To be fair, I have a vested interest in your interest of CrushFTP,
or FTP in general. I am not an innocent bystander with no
affiliations.
Doesn't CrushFTP rely on the CrushFTP application running in a
console session? If so this makes it highly unsuitable for most
server needs and yields itself more towards workstation users needed
to share files. Servers normally expect no console requirements and
service deamons running in the background.
CrushFTP can run as a GUI app, or as a daemon. Even when running as
a daemon you can still use the full GUI to the daemon via two FTP
sessions into the server. CrushFTP can be installed, and the initial
remote admin account created from a terminal. So no, CrushFTP does
not require a console, or even a GUI.
Perhaps you'd also share some performance analysis of your ftpd?
One little disclaimer first. In general, other FTPD's are doing a
very very simple task of piping data from a file to the OS's TCP/IP
layer as fast as possible. They are doing virtually nothing else.

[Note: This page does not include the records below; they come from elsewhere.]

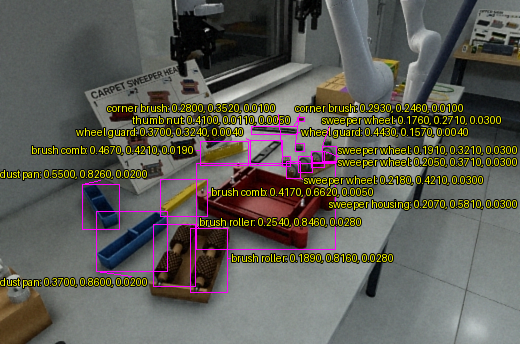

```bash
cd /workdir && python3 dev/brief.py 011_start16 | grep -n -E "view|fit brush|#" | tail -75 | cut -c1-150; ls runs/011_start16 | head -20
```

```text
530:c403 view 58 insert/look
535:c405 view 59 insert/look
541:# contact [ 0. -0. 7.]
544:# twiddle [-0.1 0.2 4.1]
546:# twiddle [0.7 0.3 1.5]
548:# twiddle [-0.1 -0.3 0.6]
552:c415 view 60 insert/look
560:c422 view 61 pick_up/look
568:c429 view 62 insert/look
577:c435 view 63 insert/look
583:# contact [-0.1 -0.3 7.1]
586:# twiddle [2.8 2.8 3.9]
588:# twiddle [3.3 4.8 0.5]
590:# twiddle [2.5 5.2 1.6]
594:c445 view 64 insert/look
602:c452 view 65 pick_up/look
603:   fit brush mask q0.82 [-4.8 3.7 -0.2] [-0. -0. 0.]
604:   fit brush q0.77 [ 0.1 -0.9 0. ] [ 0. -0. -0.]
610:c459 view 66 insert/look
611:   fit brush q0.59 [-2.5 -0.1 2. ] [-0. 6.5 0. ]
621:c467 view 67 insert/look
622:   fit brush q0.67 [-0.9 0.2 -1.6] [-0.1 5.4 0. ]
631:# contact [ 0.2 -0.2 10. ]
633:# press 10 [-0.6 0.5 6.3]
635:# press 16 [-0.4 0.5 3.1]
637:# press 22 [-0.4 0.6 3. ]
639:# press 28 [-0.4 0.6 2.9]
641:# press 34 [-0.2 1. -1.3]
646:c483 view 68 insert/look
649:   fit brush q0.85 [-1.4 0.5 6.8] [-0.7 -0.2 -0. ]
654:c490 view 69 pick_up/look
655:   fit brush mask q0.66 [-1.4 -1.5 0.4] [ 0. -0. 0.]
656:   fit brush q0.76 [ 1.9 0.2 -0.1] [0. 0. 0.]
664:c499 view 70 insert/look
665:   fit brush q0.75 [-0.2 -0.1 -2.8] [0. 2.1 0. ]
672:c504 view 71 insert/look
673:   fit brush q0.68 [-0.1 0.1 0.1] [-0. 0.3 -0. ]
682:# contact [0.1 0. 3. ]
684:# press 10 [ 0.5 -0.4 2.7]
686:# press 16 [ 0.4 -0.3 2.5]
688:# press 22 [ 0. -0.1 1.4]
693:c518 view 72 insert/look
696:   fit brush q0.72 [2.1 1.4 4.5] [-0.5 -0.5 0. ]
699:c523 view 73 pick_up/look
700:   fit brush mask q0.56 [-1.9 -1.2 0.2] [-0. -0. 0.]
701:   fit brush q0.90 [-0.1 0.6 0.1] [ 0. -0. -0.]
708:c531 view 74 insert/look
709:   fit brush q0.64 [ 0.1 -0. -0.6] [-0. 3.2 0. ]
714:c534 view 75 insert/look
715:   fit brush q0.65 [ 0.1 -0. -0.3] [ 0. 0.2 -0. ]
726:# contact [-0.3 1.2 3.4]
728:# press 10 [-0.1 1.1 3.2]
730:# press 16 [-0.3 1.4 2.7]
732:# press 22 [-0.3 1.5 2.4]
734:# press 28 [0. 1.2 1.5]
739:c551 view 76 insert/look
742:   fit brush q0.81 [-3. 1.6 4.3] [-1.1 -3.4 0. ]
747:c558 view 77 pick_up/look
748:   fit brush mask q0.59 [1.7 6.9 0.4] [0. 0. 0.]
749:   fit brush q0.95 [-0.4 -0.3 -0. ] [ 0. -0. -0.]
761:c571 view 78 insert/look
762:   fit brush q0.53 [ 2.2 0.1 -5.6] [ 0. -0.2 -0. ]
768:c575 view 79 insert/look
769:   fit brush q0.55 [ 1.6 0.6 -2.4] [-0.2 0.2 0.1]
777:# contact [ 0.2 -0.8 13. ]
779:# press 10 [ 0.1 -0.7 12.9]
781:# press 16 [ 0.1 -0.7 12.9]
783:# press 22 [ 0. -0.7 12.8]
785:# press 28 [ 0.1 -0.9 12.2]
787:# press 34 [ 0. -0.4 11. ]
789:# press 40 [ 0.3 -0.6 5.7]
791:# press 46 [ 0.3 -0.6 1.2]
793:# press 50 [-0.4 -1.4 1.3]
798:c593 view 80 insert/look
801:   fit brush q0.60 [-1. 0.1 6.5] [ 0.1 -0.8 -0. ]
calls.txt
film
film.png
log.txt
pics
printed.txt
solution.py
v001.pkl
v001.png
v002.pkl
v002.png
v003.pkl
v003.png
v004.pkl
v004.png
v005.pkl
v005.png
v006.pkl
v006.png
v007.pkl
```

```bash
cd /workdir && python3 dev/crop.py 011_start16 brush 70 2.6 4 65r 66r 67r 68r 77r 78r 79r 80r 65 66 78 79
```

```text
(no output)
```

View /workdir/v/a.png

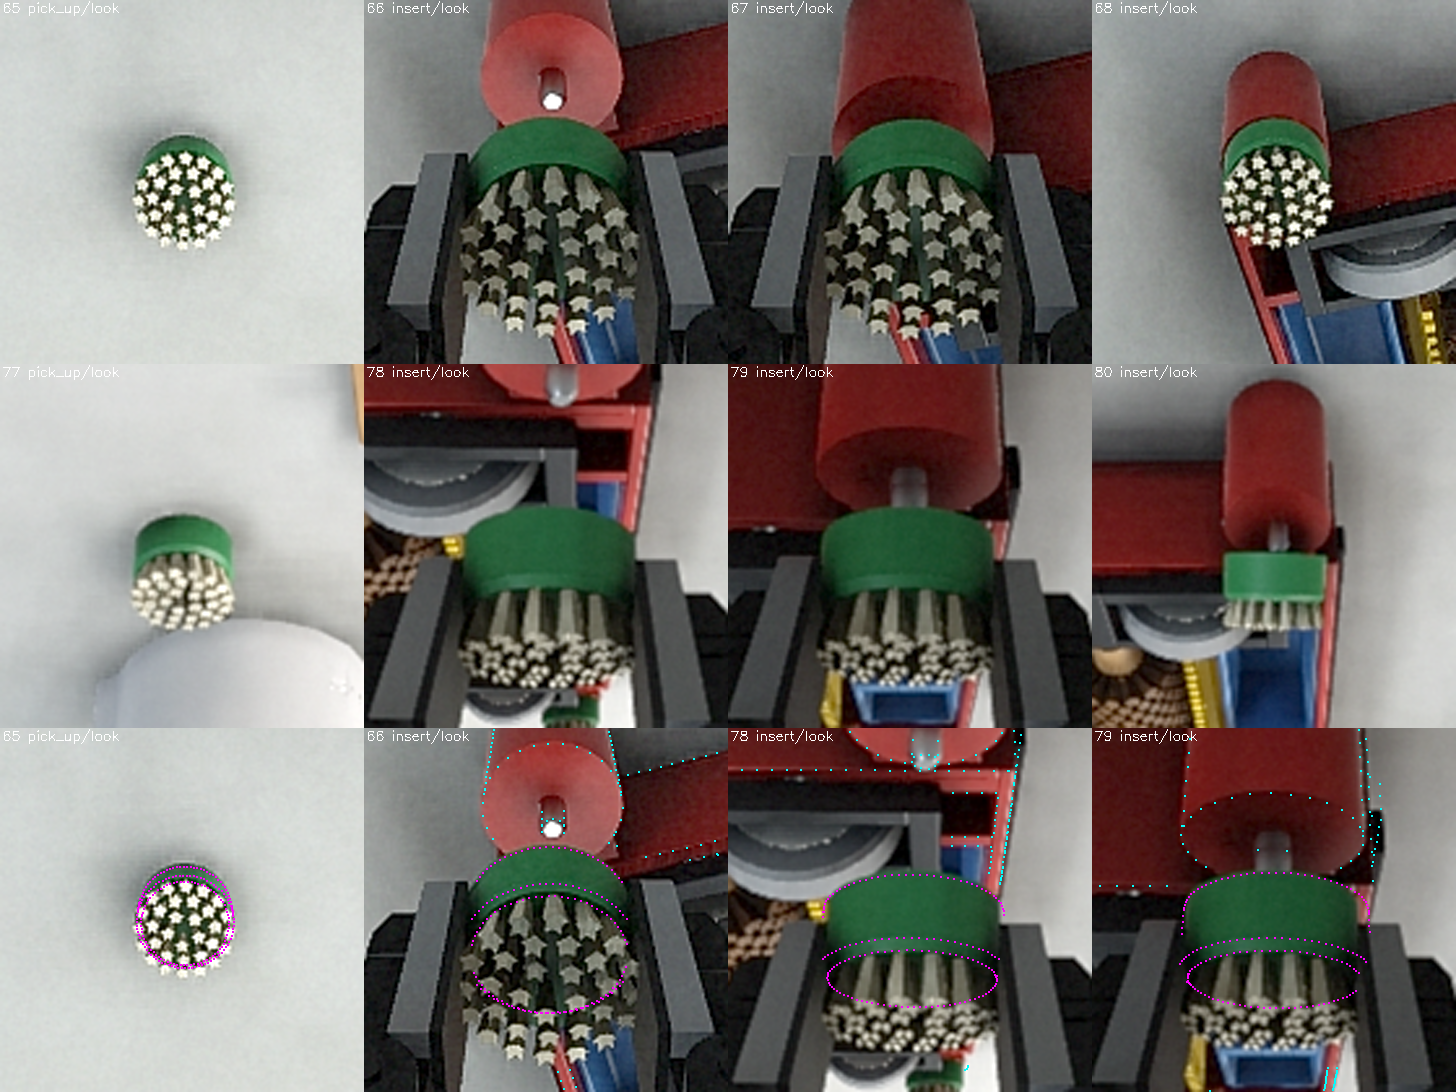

CrushFTP is doing lots and lots of things in comparison such as
bandwidth limiters, ratios, handling a virtual file system that can
be based on other FTP servers, or the local file system, etc. So
there should be some slowdown expected. However it is very minimal.
In fact you won't really see it on straight file transfers but only
in VERY high connection counts. ( > 1000 simultaneous clients) If
you are having that many clients, you'll be setting up load balanced
FTP servers to begin with.
I did some testing using clear FTP, and encrypted FTP (FTPS = SSL).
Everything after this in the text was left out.